Die Mitgliederzahlen beider Kirchen werden bis 2060 auf die Hälfte zurückgehen. Das haben Forscher der Albert-Ludwig-Universität Freiburg für die Katholische und Evangelische Kirche in Deutschland errechnet. Wenn die derzeitigen Zahlen der Taufen, Ein- und Austritte auch für die nächsten Jahre repräsentativ sind, gehen die Wissenschaftler von einem Rückgang um 49 Prozent aus. Für die Evangelische Kirche in Deutschland (EKD) bedeutet das, dass sich die Zahl von 21,5 Millionen Mitgliedern im Jahr 2017 auf 10,5 Millionen im Jahr 2060 reduziert. Für die Katholische Kirche wäre das ein Rückgang auf rund 12,5 Millionen Mitglieder im Jahr 2060 (Stand 2017: 23,3 Millionen).
Die Untersuchung wurde am Donnerstag veröffentlicht. Bernd Raffelhüschen, Direktor des Forschungszentrums Generationenverträge und des Instituts für Finanzwissenschaft und Sozialpolitik der Universität, hat den Befund „intuitiv erwartet“. Neu sei die Erkenntnis, dass der Rückgang nur etwa zur Hälfte dem demografischen Wandel geschuldet werde, also dem Überhang von Sterbefällen über die Geburten.
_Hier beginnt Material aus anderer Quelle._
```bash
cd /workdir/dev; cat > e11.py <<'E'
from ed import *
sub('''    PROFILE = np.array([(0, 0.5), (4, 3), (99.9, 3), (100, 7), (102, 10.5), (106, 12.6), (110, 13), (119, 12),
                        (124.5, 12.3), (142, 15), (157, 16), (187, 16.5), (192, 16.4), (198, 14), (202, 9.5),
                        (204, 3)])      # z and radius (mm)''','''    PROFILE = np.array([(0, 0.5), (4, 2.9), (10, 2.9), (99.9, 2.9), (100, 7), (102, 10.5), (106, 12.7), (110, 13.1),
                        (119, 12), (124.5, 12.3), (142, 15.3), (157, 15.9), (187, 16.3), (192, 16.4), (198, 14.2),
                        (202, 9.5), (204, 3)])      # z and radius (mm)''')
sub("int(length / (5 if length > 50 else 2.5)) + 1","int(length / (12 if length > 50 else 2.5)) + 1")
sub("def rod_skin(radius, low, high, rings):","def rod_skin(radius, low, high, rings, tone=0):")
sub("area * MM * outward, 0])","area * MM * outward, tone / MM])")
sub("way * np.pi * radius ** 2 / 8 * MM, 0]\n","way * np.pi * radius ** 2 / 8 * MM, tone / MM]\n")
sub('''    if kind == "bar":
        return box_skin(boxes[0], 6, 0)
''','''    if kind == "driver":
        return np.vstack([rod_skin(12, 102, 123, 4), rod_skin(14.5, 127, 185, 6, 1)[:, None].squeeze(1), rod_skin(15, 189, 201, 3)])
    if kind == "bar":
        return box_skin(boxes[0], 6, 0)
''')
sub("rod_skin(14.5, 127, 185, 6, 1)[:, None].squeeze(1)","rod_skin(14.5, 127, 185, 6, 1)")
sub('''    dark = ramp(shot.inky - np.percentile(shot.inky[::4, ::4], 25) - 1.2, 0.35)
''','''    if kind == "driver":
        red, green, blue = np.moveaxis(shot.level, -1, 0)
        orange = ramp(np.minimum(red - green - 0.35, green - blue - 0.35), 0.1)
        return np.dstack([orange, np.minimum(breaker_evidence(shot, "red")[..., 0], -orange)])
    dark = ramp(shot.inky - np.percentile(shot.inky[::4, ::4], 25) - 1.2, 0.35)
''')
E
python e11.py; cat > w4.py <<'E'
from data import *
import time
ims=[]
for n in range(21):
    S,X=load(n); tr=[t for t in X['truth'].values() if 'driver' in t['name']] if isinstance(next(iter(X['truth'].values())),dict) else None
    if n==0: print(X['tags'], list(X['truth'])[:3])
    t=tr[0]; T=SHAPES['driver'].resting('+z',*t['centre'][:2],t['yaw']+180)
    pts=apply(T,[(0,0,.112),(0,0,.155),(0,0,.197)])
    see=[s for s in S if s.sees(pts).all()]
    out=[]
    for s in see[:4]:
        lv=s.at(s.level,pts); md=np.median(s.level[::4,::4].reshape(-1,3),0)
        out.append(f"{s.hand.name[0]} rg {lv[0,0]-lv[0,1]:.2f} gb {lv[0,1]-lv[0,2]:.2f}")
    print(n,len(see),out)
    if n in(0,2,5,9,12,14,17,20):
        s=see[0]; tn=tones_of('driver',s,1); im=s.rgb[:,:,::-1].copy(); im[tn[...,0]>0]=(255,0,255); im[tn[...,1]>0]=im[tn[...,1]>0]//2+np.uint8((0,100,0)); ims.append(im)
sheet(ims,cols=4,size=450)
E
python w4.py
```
Mehr als die Hälfte des Mitgliederrückgangs hängen demnach damit zusammen, dass es mehr Austritte als Taufen und Aufnahmen in die Kirchen gibt. „Wenn mehr als die Hälfte des Rückgangs auf die zurückgehende Bindungskraft der Institution verweist, ist für den Mitgliederverlust nicht allein der zweifellos unumkehrbare demografische Wandel verantwortlich“, erklärt Raffelhüschen in einem Gespräch zu den Ergebnissen der Untersuchung für die 20 evangelischen Landeskirchen und 27 römisch-katholischen Diözesen in Deutschland.
Mission soll helfen
Nach Angaben von Kardinal Marx wurde die Untersuchung aus „Verantwortung für die mittel- bis langfristige Planung der kirchlichen Haushalte“ veranlasst. Jetzt sei man dankbar, mit der aktuellen langfristigen Prognose tiefergehende Erkenntnis über die wichtigste Einnahmequelle der Diözesen erlangt zu haben. Mit Hilfe dieser Daten sollen die Haushalte an die zu erwartende Entwicklung angepasst werden. Für Marx ist die Prognose kein Grund zur Panik. Marx: „In der Kirche geht es immer darum, das Evangelium weiterzusagen, auch unter veränderten Bedingungen. Für mich ist die Studie auch ein Aufruf zur Mission.“
Für die beiden großen Kirchen sei klar, dass man sich den „berechneten Entwicklungen frühzeitig stellen“ wolle, heißt es in einer gemeinsamen Pressemitteilung der Evangelischen Kirche in Deutschland (EKD) und der Deutschen Bischofskonferenz (DBK) vom Donnerstag. Demnach wollen die Kirchen die Erkenntnisse der Studie nutzen, um sich „langfristig auf Veränderungen“ einzustellen. „Diese Veränderungen werden kommen und es ist gut, in einer heute wirtschaftlich guten Lage die Fragen von morgen in den Blick zu nehmen“, erklärten Marx, der Vorsitzende der DBK, und der Ratsvorsitzende der EKD, Landesbischof Heinrich Bedford-Strohm. Wie diese Veränderungen konkret aussehen sollen, dazu haben die beiden Kirchenvertreter bislang nichts gesagt.
„Manches am Rückgang an Kirchenmitgliedern werden wir nicht ändern können“, konstatierte Bedford-Strohm. Überall in Deutschland hätten sich Christen auf den Weg gemacht, um „die Ausstrahlungskraft unserer Kirche für die Zukunft so nachhaltig wie möglich zu stärken“. Die „vielen Millionen Menschen, die sich in unseren Gemeinden und diakonischen Einrichtungen aus Freiheit und nicht aus gesellschaftlicher Konvention engagieren“, seien schon heute die besten Botschafter der Kirche von morgen, erkärte Bedford-Strohm.